A recent outbreak of pertussis, commonly known as whooping cough, at California Polytechnic University in San Luis Obispo has local authorities reminding Santa Barbara residents to protect themselves and their children from the highly infectious disease.

On Feb. 16, the San Luis Obispo County Health Dept. confirmed one positive case of the highly contagious respiratory disease in a male freshman living in the residence halls. Due to the close living quarters in the dormitory setting, the Health Dept. isolated 30 people that the student had come in contact with in the Sierra Madre Residence Hall, San Luis Obispo County Communicable Diseases Manager Janelle Gorman said. Santa Barbara County Public Health Dept. Deputy Director Michele Mickiewicz said only two cases of whooping cough have been reported in Santa Barbara in 2006, but she said Santa Barbara’s physicians are always careful to check for any link between local cases of the disease and those in nearby towns.

Symptoms of pertussis include a cough that persists for more than two weeks with increasing severity, as well as episodes of severe coughing and vomiting, Gorman said. She said the 30 quarantined students from Cal Poly have been released and no additional cases of whooping cough have been reported.

“Countywide, there have been 110 confirmed cases reported to date,” Gorman said. “We are very concerned because of the highly contagious nature of the disease and the close quarters of the dorms.”

Marina Perez, the head of nursing at the Cal Poly Health Center, said she thinks the measures taken to contain the disease were effective.

“All the people in quarantine are out now and we have seen no other reports of students with the symptoms,” Perez said. “I think it was handled well.”

According to the Santa Barbara County Public Health Dept. website, Santa Barbara typically averages about seven cases of whooping cough each year. In 2005, at least 20 cases of the disease were reported.

Mickiewicz said the Santa Barbara County Public Health Dept. closely monitors cases of whooping cough and keeps tabs on whether there are any connections between cases of the disease in Santa Barbara County and instances of it in other places.

“If a physician identifies a case, he is required to report it to public health and we do case contacts, following all the people that the person has come in contact [with],” Mickiewicz said. “This type of investigation is what might link cases such as the one in Cal Poly with cases in [Santa Barbara County].”

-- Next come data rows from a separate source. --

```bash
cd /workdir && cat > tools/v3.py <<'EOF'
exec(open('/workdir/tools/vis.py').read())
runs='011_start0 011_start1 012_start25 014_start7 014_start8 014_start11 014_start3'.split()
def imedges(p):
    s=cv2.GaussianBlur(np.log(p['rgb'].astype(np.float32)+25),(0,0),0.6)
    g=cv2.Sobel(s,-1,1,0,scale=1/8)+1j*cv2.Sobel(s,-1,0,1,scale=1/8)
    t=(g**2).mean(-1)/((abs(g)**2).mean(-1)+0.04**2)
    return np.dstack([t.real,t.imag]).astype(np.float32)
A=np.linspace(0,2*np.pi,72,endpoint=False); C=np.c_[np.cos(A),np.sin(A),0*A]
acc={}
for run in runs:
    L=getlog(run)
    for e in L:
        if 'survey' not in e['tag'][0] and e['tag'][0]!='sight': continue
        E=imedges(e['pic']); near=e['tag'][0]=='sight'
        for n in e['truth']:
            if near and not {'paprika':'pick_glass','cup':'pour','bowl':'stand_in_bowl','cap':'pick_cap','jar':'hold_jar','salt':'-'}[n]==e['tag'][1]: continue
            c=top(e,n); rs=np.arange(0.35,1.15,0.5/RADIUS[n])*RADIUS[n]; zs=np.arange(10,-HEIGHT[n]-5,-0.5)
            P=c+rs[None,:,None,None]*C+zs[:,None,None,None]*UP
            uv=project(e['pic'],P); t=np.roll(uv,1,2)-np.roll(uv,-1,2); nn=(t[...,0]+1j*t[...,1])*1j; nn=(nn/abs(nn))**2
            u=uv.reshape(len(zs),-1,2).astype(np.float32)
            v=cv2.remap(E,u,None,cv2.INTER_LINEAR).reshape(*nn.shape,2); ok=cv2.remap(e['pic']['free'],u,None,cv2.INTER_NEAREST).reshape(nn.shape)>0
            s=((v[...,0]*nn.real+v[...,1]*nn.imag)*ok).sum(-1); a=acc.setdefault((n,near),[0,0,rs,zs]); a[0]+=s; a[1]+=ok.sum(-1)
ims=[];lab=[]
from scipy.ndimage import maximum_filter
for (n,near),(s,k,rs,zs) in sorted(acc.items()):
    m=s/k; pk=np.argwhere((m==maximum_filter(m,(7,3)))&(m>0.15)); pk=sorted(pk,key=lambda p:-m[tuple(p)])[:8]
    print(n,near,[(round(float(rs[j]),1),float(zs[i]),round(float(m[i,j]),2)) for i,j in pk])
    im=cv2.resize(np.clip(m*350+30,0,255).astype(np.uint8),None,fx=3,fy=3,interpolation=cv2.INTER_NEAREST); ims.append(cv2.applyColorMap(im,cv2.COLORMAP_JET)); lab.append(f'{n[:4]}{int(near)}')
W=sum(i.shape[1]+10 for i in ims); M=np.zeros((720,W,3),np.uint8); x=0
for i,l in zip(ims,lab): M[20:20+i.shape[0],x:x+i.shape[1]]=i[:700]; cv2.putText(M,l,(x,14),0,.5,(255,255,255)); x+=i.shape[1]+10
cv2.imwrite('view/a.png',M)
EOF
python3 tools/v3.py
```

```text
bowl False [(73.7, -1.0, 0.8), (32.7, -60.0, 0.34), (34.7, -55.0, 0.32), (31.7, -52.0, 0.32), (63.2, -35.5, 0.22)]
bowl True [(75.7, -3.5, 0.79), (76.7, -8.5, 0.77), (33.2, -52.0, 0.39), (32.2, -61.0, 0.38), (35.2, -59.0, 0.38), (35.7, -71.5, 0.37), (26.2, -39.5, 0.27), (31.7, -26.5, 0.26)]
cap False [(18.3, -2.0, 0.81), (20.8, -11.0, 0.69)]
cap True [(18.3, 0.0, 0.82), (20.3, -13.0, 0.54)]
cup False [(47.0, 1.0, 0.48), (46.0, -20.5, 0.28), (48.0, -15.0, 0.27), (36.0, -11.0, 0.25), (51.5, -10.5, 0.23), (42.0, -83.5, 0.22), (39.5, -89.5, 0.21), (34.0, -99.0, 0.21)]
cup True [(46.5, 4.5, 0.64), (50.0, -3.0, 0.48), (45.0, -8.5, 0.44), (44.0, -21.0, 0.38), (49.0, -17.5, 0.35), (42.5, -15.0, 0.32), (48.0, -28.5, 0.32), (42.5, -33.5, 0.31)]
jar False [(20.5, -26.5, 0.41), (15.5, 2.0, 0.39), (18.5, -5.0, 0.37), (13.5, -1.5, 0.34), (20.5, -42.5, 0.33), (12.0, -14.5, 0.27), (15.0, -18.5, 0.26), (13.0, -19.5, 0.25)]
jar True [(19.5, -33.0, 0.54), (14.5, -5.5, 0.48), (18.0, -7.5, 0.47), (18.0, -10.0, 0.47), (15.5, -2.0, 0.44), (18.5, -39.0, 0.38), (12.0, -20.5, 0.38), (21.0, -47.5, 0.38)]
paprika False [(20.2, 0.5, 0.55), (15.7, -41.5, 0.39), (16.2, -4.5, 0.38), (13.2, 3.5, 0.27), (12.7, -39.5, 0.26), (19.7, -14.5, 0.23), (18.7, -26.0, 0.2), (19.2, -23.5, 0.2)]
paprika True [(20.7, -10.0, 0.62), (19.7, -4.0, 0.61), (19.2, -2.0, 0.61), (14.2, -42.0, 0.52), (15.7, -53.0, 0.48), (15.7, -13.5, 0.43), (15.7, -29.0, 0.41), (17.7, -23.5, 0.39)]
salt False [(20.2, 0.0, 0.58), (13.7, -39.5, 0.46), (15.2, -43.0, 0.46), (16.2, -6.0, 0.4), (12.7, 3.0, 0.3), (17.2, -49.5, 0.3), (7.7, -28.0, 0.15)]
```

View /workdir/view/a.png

Whooping cough can affect people of all ages, but is particularly dangerous to infants and the elderly, Gorman said.

“For adults, the disease may be mild, but for infants and older people, especially those who haven’t had their vaccinations, it can be deadly.” Gorman said.

The best way for local residents to avoid contracting whooping cough is to get themselves and their children vaccinated, Mickiewicz said. Vaccinations often wear off approximately 10 years after they are administered, and booster shots are required to maintain immunity to the disease. Mickiewicz said students and local residents who cannot afford to pay for the vaccination or the booster shot can get them both for reduced prices at one of the county’s public health clinics.

“There are vaccines available at our public clinics and kids are required to have several vaccines before they enter school, including [one for] pertussis,” Mickiewicz said. “Also, a newly approved booster vaccine is now given because, as you get older — typically 10 years after the initial vaccination — your immunity starts to wear off. We offer this to children and adults.”

More information about how to obtain a whooping cough vaccination can be found at the Santa Barbara County Public Health Department website, www.sbcphd.org.